The Children’s Theatre Project was a nine-week program involving eight actors, ages nine to 16. They did over 20 performances in three towns of an original children’s play focused on divorce called Consider Yourself Big Stuff. After being turned down for grant funding, Beth paid Debe and Tina to coordinate and direct the program. A local newspaper reporter came to interview the directors, but the young actors demanded to answer the reporter’s questions. “Everything in life is not Disneyland. It doesn’t hurt to face the bad things and find out how to deal with them,” one of them said. The young actors also helped write two other short plays, Soccer, Don’t Sock Her and Four in a Fix. These dealt with problems kids face: body image, disabilities, parents, poverty, sexism, and bullying. Where else would kids find an art form dramatizing their problems in a positive way, performed by kids? Summer 1977
The Sound Before the Fury

Through the 1970s, Theatre of the Unemployed visited people who were incarcerated in all of the state’s adult correctional facilities for both men and women.

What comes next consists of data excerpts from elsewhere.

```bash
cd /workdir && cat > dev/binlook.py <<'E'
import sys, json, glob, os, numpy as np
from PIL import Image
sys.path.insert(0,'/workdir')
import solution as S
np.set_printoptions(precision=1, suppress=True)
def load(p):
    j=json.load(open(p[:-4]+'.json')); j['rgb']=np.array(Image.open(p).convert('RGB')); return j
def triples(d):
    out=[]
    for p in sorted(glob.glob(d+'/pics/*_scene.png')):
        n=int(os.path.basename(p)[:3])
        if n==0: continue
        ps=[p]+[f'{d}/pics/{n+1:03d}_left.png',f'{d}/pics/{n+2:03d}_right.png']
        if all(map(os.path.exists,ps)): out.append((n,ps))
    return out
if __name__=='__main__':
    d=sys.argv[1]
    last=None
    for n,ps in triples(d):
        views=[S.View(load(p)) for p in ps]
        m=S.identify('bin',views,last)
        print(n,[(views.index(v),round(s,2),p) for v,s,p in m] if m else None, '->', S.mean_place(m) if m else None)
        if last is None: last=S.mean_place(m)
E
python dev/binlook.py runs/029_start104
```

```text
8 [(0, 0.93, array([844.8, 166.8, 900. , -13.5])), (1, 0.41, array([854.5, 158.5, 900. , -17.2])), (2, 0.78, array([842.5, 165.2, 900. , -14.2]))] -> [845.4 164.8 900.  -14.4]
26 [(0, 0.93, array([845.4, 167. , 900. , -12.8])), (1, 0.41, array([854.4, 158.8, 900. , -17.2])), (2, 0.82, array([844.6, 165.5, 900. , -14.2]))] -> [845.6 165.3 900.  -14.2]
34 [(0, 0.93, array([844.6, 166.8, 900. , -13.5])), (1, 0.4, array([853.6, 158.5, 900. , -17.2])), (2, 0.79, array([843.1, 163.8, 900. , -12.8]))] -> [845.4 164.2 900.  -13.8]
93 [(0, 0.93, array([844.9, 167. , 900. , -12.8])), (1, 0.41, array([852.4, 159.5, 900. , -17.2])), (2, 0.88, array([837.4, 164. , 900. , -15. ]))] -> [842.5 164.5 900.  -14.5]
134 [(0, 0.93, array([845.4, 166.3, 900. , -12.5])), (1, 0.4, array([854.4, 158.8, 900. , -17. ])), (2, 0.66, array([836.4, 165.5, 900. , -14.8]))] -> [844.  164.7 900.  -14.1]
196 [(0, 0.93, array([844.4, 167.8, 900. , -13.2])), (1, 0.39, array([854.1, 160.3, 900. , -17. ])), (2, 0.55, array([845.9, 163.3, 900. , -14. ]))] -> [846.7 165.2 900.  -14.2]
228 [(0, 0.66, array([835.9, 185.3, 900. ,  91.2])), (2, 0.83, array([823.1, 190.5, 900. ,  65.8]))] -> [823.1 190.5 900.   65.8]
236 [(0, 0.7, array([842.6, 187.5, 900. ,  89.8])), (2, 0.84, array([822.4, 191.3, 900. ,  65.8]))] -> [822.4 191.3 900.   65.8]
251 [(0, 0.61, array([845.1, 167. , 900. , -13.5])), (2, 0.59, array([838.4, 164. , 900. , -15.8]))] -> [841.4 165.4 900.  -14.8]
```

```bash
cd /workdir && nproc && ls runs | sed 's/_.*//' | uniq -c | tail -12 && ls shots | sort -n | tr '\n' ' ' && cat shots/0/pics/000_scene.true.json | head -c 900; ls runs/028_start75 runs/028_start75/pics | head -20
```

In Walla Walla Penitentiary “reform” measures allowed prisoners to establish clubs. We supported a group called Men Against Sexism (MAS), a club that protected young, weak, and gay men and trans women from sexual assault. We did performances, workshops, and asked those incarcerated to help us research and write scenes about resistance to the racist, dehumanizing, and dangerous conditions in prisons. The result was a series of vignettes about prison life as well as the effects of incarceration on families and supporters. At an officially sanctioned banquet we attended on July 4th weekend 1978, prison authorities in Walla Walla feared a disturbance. They put several members of MAS in isolation and detained members of our group in the city jail. No charges were ever filed against us, but MAS was disbanded and some of its members were sent to other prisons. During production of the play, members of our multiracial cast, especially those who had close relatives in prison, experienced trauma from the issues raised and the stress of the show. It was our last major production. Performed in Olympia, Seattle, and Portland. 1979
It is interesting to note that all the core members of Theatre of the Unemployed were deeply affected by their work in theatre and continued a lifelong commitment to performance arts, especially in service of social change. Beth used theatrical techniques as a college professor, and to organize protests against US foreign policy and apartheid in Palestine. She noted that direct action was less work and more immediate than script writing. Tina taught drama in middle schools and continued to adapt scripts she developed in the 1970s on topics such as date rape. Maggie and her husband produce original, historical dinner theatre in Colorado and she writes strong, complex female characters into these shows. Will performed plays in San Francisco for several years after leaving Olympia. As a member of Citizens Band—formed in the 1980s—Grace performed and recorded original songs and labor tunes until being sidelined by a stroke in 2023. I acted in or directed community theatre in Olympia well into the 1990s and continue to write plays and do readings of my stories as part of a queer elders writing group in Vancouver, BC. Debe continues to do Playback Theater performances in Olympia and around the world.
This story is based on interviews I conducted in 2020 and in collaboration with Beth Harris and Tina Nehrling. I hope to someday edit the interviews into a podcast with snippets of dialog and songs from our shows.